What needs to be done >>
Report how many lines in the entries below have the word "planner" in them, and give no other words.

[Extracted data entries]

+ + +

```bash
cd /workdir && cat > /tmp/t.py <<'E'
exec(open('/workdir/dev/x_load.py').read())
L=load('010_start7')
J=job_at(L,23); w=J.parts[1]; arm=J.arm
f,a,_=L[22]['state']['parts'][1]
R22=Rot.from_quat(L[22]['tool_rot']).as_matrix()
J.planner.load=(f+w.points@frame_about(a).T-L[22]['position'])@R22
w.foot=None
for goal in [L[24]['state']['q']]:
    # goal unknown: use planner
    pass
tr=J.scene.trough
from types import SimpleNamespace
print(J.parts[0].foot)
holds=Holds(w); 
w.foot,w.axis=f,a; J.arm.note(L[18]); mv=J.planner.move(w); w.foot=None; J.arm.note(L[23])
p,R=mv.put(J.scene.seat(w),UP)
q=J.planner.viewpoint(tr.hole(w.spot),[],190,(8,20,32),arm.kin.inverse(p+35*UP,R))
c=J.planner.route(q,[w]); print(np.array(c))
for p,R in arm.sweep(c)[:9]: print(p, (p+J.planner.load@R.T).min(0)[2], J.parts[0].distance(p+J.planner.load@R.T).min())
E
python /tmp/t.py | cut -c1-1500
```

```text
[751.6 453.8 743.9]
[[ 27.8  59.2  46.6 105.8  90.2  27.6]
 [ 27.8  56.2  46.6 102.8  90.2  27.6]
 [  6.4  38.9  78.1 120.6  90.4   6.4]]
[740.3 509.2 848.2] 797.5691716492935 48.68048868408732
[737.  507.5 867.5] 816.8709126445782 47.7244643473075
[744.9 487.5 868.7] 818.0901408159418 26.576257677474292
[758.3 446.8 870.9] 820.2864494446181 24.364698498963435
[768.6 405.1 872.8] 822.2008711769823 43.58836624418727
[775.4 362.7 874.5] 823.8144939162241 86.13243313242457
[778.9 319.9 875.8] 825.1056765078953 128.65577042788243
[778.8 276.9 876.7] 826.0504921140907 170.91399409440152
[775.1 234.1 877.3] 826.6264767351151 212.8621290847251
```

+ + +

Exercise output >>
6